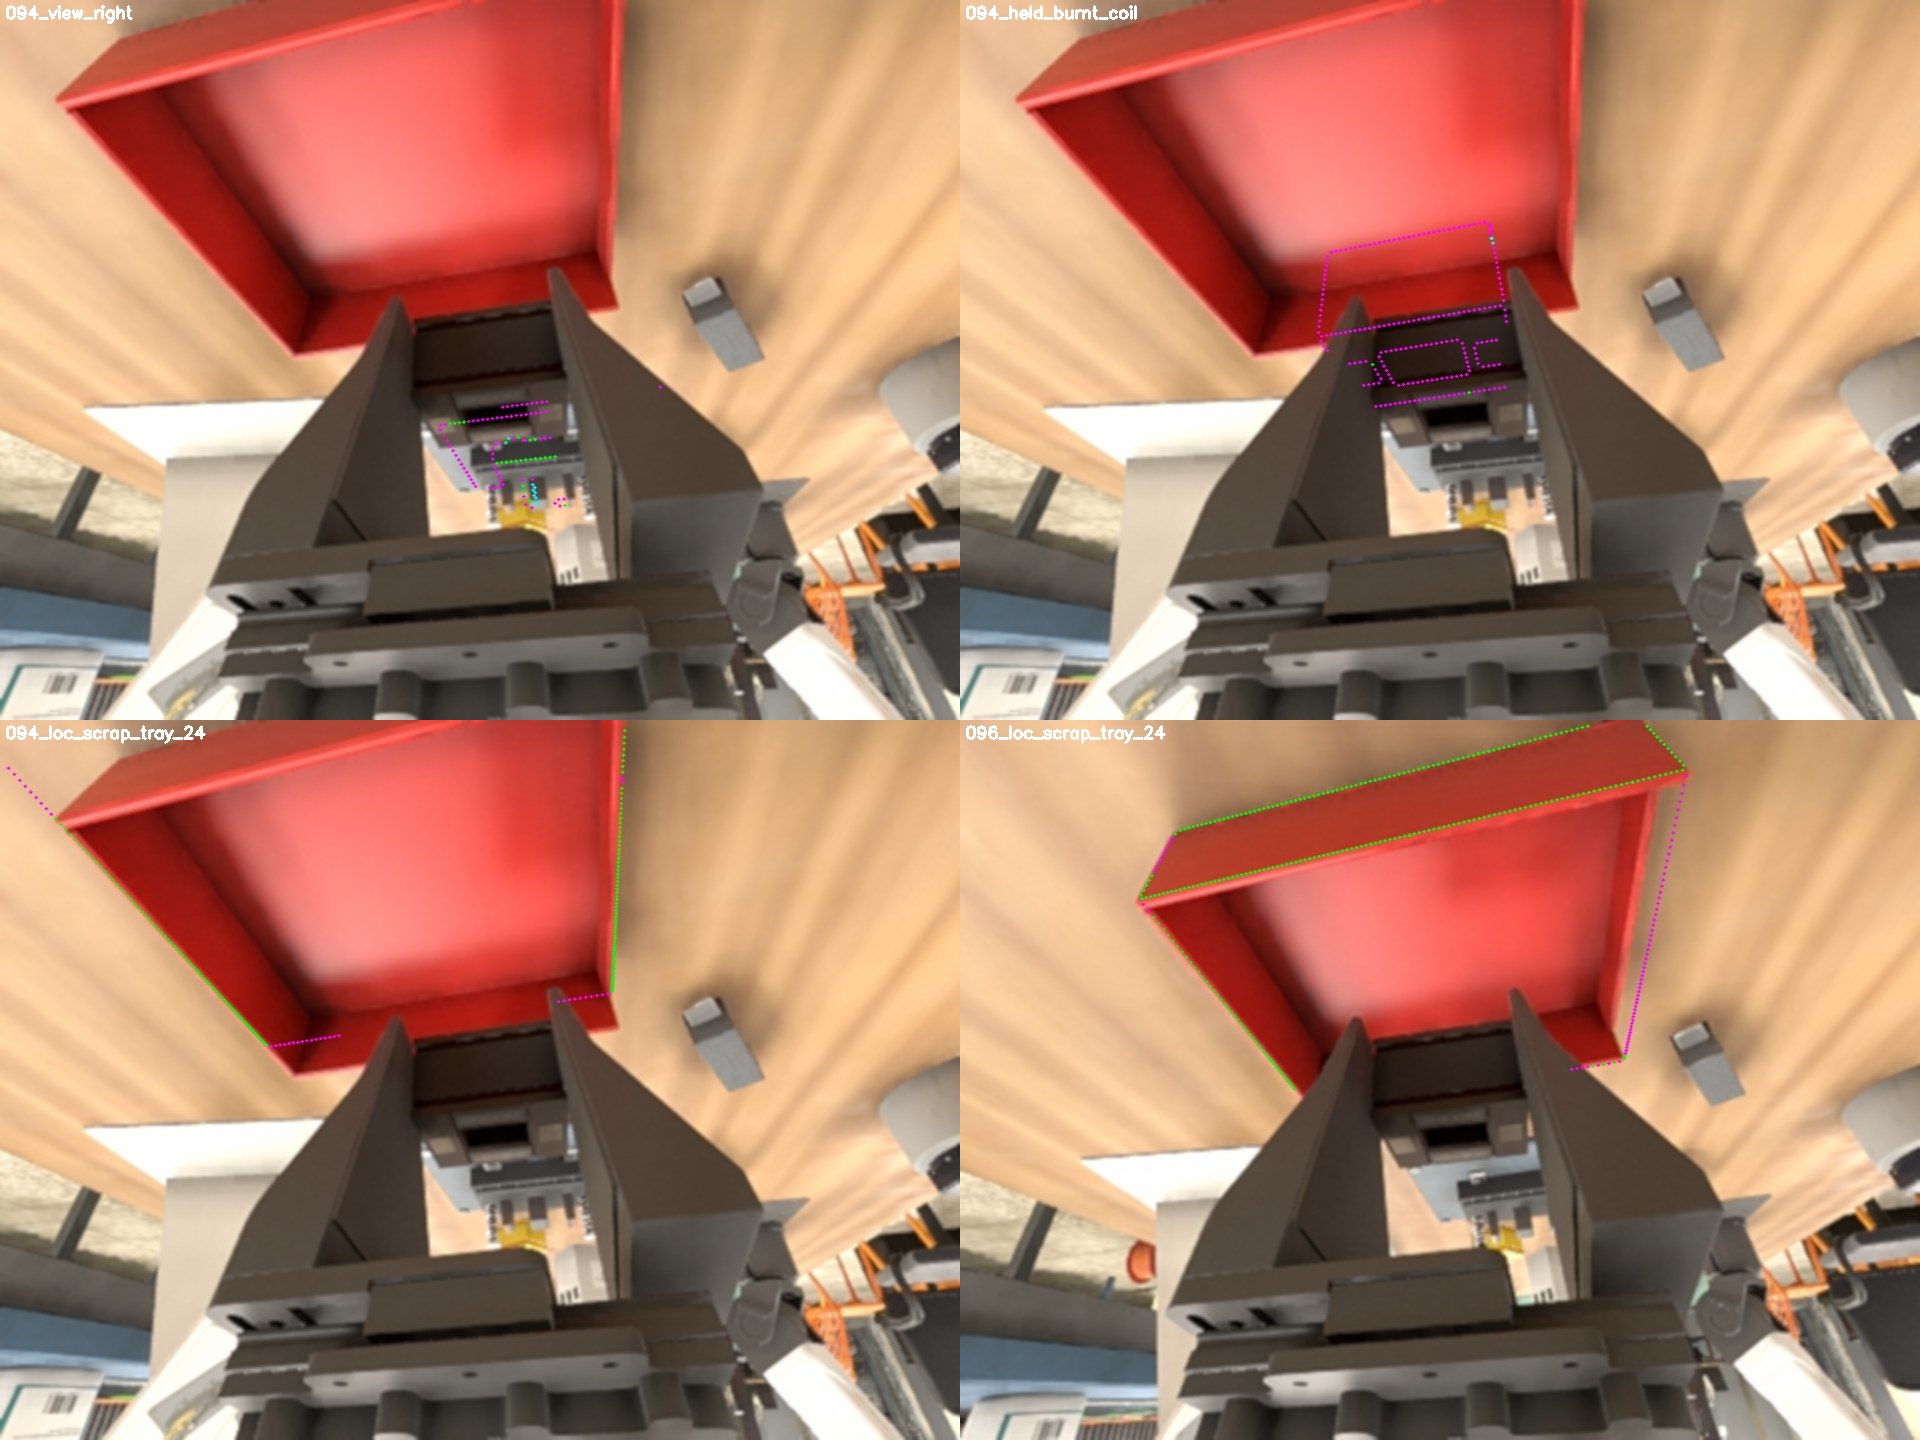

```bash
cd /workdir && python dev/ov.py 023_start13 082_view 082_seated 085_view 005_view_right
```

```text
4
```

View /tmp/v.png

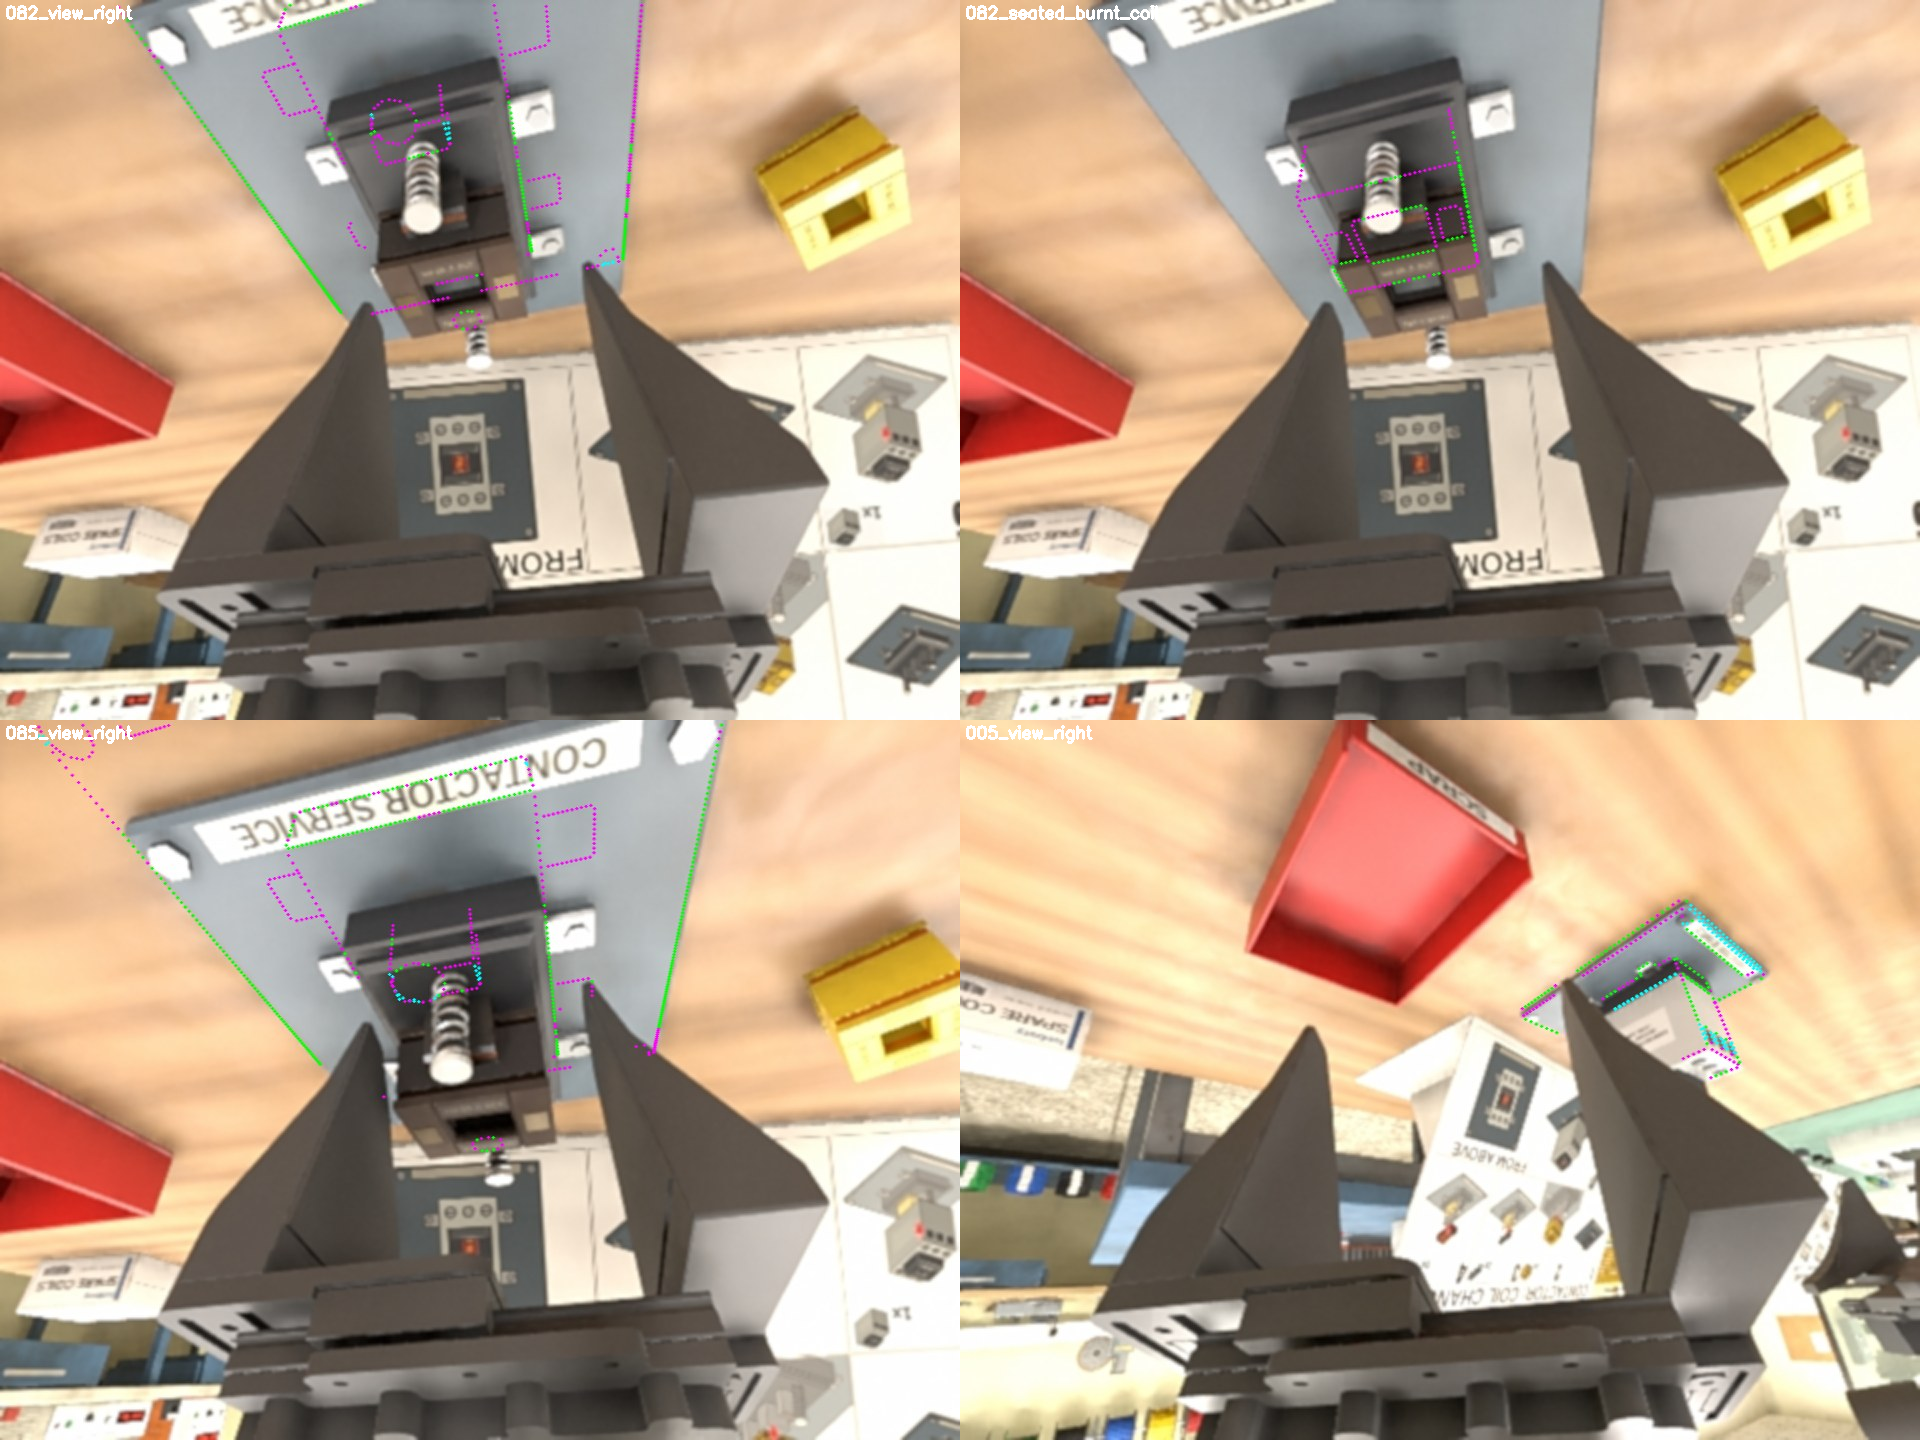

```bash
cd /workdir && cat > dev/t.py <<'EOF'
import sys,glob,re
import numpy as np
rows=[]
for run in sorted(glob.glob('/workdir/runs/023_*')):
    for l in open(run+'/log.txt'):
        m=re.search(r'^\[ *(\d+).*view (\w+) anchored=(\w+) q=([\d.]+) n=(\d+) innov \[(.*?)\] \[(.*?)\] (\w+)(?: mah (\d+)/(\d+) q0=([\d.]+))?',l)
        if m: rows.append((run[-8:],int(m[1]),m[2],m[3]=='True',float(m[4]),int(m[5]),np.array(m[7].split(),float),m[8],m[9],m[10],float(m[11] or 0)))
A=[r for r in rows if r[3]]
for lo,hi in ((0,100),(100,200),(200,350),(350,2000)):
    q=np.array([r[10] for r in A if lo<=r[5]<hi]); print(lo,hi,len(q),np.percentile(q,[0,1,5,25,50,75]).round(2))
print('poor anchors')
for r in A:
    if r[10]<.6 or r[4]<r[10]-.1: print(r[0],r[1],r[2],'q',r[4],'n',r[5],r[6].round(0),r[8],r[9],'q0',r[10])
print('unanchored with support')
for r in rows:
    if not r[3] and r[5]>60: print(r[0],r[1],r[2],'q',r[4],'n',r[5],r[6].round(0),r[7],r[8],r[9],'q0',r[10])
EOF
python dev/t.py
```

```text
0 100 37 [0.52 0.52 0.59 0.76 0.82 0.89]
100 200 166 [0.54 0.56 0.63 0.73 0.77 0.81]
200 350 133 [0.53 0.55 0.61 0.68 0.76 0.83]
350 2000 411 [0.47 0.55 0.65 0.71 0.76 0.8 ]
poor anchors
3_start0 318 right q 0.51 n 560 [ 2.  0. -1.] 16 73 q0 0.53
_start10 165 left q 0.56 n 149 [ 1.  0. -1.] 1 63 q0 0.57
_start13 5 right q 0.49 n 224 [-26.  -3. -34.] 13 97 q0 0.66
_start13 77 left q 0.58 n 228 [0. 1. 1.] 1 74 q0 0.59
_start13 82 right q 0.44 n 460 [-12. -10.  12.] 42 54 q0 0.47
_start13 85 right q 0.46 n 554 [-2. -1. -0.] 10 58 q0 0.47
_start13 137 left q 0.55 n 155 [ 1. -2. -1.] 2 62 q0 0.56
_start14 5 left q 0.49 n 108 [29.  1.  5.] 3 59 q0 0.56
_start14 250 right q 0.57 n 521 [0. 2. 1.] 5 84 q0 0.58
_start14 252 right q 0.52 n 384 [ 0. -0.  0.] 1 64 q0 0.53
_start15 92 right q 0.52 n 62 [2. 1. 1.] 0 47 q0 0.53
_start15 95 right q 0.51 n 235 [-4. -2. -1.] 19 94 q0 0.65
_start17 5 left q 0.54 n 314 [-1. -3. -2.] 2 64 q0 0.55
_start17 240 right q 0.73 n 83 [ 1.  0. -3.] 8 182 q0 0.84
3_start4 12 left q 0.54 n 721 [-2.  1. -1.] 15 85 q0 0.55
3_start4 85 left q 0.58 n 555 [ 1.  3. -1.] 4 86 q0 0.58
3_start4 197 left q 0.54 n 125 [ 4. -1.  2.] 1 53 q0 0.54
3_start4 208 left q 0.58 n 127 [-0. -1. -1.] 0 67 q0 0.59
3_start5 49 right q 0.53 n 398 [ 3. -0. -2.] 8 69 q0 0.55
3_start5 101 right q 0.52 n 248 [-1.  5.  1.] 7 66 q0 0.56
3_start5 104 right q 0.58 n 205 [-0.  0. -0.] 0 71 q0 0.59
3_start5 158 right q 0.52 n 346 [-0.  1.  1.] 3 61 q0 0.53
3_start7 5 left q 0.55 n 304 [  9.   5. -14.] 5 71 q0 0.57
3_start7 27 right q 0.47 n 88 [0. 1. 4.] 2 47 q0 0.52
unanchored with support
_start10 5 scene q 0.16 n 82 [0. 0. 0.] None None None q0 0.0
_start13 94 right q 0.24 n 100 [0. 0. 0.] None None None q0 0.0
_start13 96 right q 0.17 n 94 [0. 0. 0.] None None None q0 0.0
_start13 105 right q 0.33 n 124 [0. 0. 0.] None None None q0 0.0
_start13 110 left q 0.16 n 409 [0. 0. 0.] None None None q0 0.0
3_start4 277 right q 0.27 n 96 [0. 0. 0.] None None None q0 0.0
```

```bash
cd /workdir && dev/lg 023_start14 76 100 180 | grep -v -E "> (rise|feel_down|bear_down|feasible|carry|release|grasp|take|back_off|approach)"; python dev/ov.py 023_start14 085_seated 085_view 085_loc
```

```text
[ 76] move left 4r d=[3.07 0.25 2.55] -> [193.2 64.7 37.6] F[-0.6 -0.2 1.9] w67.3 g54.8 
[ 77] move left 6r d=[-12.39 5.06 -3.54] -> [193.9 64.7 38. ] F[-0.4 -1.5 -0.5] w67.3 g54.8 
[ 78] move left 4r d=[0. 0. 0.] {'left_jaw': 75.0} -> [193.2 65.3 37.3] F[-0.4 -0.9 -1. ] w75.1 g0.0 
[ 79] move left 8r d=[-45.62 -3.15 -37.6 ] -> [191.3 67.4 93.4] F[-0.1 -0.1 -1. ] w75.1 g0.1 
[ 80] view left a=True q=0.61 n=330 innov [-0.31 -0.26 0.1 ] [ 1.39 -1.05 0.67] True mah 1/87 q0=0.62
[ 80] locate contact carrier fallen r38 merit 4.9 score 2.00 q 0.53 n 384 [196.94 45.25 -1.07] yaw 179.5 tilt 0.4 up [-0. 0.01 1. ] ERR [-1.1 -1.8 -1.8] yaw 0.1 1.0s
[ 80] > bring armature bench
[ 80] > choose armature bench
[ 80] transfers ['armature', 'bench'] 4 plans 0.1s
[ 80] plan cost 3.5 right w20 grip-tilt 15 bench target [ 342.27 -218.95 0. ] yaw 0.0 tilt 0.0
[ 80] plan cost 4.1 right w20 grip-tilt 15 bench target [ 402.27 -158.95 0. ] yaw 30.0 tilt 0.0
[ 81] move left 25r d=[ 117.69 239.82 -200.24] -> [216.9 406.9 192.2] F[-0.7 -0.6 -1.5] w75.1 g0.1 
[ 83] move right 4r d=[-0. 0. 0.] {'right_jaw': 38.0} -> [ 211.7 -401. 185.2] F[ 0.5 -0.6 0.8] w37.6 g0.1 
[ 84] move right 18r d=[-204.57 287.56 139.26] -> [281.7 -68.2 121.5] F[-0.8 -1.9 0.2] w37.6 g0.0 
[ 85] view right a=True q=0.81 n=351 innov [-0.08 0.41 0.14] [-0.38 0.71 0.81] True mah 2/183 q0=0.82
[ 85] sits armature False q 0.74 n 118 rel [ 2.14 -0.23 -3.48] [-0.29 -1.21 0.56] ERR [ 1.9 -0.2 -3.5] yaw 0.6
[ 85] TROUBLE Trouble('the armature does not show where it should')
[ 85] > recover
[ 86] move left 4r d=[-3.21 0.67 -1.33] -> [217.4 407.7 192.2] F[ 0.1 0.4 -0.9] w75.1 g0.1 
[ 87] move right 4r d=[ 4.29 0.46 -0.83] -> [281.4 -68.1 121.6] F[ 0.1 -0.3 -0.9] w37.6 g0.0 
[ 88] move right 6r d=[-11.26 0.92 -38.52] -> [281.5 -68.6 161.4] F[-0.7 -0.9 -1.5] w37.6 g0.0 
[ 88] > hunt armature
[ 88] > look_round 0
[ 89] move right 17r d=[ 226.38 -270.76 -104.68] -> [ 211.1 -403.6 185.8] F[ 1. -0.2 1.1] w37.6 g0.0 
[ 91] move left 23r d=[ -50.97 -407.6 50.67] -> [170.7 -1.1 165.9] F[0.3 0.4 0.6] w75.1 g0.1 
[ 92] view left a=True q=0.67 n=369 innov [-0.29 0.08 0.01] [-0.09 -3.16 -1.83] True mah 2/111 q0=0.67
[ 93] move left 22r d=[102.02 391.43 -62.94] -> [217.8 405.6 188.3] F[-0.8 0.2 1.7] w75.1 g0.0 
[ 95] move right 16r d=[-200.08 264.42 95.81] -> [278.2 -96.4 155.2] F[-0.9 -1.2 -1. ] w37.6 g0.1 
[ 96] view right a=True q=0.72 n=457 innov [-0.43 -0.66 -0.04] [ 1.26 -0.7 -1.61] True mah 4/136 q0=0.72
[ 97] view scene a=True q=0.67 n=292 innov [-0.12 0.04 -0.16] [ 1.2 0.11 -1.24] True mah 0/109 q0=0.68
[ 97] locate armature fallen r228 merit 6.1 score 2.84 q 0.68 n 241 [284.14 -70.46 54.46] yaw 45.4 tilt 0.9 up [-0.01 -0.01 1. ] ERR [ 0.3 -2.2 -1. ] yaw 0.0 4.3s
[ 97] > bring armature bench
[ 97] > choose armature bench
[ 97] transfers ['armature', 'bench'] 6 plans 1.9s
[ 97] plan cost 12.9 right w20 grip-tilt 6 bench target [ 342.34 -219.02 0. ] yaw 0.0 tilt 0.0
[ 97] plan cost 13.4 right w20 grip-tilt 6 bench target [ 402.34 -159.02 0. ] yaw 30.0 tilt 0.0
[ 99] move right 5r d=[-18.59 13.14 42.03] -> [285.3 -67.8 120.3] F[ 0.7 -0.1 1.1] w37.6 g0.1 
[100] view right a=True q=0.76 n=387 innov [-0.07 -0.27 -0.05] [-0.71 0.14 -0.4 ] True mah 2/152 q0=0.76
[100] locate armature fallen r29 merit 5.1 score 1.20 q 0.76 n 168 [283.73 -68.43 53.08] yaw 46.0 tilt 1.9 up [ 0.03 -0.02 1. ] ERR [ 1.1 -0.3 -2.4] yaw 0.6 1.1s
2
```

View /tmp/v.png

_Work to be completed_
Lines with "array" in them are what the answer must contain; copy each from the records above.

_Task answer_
        if m: rows.append((run[-8:],int(m[1]),m[2],m[3]=='True',float(m[4]),int(m[5]),np.array(m[7].split(),float),m[8],m[9],m[10],float(m[11] or 0)))
    q=np.array([r[10] for r in A if lo<=r[5]<hi]); print(lo,hi,len(q),np.percentile(q,[0,1,5,25,50,75]).round(2))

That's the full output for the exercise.